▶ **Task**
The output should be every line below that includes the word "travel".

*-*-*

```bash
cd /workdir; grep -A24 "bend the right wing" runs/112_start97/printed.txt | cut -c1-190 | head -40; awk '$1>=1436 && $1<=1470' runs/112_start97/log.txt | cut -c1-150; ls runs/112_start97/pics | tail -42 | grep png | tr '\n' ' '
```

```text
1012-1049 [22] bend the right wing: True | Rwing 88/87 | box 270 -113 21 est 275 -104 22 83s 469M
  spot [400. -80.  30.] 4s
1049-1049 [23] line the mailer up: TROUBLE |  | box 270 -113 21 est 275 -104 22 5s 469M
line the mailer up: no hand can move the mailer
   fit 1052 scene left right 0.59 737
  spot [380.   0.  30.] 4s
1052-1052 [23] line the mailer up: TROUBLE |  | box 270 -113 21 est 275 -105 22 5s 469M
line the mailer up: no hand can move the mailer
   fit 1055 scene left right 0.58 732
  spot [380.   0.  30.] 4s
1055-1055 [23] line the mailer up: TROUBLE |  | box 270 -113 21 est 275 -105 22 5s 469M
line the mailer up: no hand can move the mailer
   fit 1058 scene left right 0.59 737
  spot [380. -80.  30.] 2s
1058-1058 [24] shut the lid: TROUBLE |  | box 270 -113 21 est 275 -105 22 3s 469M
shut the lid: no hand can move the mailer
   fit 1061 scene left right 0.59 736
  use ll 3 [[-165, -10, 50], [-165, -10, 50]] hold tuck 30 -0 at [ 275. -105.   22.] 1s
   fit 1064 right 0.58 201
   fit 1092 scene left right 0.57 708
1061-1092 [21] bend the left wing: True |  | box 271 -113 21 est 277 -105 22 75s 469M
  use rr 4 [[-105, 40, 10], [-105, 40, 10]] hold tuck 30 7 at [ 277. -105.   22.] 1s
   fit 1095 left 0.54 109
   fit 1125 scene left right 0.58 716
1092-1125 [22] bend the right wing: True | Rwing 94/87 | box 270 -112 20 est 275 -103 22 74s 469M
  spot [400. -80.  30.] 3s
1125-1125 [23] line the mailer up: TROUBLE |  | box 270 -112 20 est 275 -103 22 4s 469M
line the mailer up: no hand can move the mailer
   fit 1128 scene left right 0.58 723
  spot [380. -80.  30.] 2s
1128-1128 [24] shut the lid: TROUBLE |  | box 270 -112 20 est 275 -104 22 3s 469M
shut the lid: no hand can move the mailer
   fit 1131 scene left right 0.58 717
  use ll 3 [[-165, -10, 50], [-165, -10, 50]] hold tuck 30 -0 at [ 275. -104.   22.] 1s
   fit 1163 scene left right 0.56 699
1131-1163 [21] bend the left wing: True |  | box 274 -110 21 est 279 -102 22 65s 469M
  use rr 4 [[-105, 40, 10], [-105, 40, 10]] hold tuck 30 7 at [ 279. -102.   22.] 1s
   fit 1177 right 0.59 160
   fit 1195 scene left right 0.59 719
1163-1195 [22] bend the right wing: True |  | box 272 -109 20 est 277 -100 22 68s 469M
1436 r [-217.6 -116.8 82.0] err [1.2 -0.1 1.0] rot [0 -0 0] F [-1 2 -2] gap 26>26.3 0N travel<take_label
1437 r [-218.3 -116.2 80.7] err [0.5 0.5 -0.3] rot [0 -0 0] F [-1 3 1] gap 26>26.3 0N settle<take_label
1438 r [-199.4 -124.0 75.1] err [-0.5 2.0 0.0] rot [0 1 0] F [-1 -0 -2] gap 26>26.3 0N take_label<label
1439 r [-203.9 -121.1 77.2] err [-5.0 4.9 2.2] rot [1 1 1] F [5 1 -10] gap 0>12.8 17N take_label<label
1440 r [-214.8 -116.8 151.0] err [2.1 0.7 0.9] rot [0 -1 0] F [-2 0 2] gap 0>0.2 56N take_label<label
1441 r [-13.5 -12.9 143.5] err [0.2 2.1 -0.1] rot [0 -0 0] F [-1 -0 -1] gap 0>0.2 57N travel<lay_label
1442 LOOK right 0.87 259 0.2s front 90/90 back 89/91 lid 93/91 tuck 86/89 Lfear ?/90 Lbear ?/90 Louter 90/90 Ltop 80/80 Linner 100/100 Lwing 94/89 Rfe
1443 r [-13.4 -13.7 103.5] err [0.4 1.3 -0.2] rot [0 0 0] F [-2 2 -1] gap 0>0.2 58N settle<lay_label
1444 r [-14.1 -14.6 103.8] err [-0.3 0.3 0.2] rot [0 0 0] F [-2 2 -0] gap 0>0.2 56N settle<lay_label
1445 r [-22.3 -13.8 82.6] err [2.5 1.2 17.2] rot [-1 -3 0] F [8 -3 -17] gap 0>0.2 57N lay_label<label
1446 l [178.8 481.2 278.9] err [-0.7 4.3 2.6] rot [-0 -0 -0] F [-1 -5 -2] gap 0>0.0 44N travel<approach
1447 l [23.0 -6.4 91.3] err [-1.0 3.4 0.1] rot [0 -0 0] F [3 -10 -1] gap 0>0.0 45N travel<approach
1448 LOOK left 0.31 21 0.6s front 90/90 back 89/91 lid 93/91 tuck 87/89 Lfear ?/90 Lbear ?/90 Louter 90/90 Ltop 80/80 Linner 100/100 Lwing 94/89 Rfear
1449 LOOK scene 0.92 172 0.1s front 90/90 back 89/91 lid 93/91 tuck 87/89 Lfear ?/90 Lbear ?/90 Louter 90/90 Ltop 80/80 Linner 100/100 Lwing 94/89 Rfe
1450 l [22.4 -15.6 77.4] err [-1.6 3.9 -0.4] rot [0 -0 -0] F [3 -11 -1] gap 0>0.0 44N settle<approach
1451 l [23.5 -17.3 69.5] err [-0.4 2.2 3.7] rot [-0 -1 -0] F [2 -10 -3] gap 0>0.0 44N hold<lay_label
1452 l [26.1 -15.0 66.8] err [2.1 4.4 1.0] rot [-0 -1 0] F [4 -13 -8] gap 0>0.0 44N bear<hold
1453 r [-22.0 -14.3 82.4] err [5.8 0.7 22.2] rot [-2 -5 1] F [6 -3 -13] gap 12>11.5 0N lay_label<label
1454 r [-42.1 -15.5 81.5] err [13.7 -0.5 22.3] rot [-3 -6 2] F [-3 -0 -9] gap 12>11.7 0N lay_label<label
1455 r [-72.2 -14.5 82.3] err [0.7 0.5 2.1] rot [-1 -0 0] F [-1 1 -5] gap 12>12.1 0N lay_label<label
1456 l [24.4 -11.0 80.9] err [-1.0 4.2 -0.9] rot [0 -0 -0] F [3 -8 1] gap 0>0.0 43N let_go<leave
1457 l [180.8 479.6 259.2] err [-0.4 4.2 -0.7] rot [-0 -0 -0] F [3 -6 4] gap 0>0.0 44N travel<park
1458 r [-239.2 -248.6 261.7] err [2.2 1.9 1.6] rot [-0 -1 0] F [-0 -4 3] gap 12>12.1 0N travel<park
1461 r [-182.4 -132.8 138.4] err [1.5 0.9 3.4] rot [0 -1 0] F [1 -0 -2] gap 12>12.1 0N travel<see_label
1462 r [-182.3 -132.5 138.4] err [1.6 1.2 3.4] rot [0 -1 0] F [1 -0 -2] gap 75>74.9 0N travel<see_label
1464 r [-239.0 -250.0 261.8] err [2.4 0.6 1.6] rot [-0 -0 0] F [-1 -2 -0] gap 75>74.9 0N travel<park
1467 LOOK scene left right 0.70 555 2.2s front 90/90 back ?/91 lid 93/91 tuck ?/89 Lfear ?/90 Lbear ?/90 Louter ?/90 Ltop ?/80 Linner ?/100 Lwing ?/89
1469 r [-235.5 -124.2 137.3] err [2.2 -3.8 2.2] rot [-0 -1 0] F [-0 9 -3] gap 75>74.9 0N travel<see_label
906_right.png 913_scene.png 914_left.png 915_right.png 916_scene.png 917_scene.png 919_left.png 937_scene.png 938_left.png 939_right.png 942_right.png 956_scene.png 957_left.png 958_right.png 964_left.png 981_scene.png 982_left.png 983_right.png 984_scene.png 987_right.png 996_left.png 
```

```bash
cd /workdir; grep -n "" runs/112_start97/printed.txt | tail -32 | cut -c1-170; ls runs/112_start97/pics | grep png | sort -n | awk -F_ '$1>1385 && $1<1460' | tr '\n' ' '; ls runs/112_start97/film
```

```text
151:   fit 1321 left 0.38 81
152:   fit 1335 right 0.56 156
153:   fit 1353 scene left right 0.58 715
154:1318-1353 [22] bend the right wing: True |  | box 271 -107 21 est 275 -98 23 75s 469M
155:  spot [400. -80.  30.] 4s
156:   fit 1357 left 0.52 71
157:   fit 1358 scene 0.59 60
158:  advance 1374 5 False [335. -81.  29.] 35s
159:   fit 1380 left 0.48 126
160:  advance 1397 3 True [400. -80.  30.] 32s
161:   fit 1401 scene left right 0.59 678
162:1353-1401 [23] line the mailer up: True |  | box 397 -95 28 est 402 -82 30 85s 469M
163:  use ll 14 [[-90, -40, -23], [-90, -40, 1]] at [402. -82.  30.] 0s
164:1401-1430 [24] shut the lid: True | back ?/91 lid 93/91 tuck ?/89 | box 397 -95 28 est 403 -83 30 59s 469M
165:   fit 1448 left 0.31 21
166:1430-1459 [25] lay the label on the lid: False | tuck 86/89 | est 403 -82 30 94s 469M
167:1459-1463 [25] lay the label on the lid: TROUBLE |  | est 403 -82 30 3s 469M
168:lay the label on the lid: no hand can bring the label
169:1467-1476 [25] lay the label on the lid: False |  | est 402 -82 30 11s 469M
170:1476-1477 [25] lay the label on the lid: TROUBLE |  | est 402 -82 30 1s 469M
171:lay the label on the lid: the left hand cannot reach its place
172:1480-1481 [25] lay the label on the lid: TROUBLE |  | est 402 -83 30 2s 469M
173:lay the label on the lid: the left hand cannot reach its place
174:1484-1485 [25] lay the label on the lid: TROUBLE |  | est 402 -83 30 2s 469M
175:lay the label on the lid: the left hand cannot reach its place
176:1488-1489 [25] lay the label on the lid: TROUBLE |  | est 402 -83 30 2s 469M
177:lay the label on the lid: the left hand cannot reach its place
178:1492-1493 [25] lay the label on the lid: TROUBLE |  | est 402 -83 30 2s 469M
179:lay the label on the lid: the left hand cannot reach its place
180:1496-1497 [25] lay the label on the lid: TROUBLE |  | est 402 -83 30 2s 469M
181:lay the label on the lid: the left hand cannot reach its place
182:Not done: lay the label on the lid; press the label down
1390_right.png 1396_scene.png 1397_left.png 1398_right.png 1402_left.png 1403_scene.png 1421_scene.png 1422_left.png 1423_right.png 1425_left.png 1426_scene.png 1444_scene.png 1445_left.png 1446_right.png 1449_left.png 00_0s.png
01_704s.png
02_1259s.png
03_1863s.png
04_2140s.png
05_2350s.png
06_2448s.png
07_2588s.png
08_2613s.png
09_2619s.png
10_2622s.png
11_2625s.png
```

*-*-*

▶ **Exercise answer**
1436 r [-217.6 -116.8 82.0] err [1.2 -0.1 1.0] rot [0 -0 0] F [-1 2 -2] gap 26>26.3 0N travel<take_label
1441 r [-13.5 -12.9 143.5] err [0.2 2.1 -0.1] rot [0 -0 0] F [-1 -0 -1] gap 0>0.2 57N travel<lay_label
1446 l [178.8 481.2 278.9] err [-0.7 4.3 2.6] rot [-0 -0 -0] F [-1 -5 -2] gap 0>0.0 44N travel<approach
1447 l [23.0 -6.4 91.3] err [-1.0 3.4 0.1] rot [0 -0 0] F [3 -10 -1] gap 0>0.0 45N travel<approach
1457 l [180.8 479.6 259.2] err [-0.4 4.2 -0.7] rot [-0 -0 -0] F [3 -6 4] gap 0>0.0 44N travel<park
1458 r [-239.2 -248.6 261.7] err [2.2 1.9 1.6] rot [-0 -1 0] F [-0 -4 3] gap 12>12.1 0N travel<park
1461 r [-182.4 -132.8 138.4] err [1.5 0.9 3.4] rot [0 -1 0] F [1 -0 -2] gap 12>12.1 0N travel<see_label
1462 r [-182.3 -132.5 138.4] err [1.6 1.2 3.4] rot [0 -1 0] F [1 -0 -2] gap 75>74.9 0N travel<see_label
1464 r [-239.0 -250.0 261.8] err [2.4 0.6 1.6] rot [-0 -0 0] F [-1 -2 -0] gap 75>74.9 0N travel<park
1469 r [-235.5 -124.2 137.3] err [2.2 -3.8 2.2] rot [-0 -1 0] F [-0 9 -3] gap 75>74.9 0N travel<see_label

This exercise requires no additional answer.